Youth sports are more popular than ever before, for both boys and girls. There are numerous physical and psychosocial benefits of playing sports – agility, muscle strength, coordination, camaraderie, team work, the list goes on. However, increased participation in sports comes with the fear of injuries. Sports-related injuries are one of the top reasons of emergency room visits for youth. Strains, sprains, bruises, scrapes and concussion are the most common injuries among kids who play youth sports.

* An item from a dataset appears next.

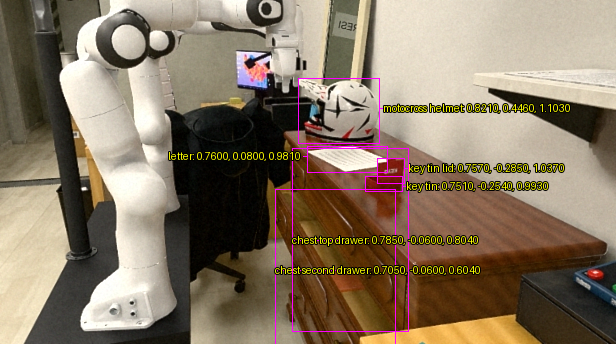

As a parent, you can do a lot to both prevent as well as treat sport-related injuries. Here are five tips from your friends at urSTORE:
1. Get a back-to school physical done.
Taking your kid to your sports physician is the best way to determine if your kid is fit to play for the season. The practitioner can point out which muscle groups require training, and what underlying issues there might be. In cases where kids play high-intensity sports despite having a chronic physical issue, acute injuries are inevitable.
Once it’s clear that your kid is ready to play his favorite sport, make it a point to complete medical authorization forms (to be used in case of emergency). Inform his coach and teachers know about any conditions he may have so that they are well equipped in caring for your kid in your absence.
2. Diversify the type of sports your kid plays.
Each sport relies on specific muscle groups and movement patterns. If your kid only ever plays one sports, she can develop injuries related to muscle or joint overuse. Research suggests that half of sports-related injuries such as stress fractures and the inflammation of muscle groups occur from playing only one type of sport without adequate warm up and stretching. In such cases, healing requires completely eliminating that particular sport from the kid’s activity schedule for a long time and in some cases, fully resting becomes necessary.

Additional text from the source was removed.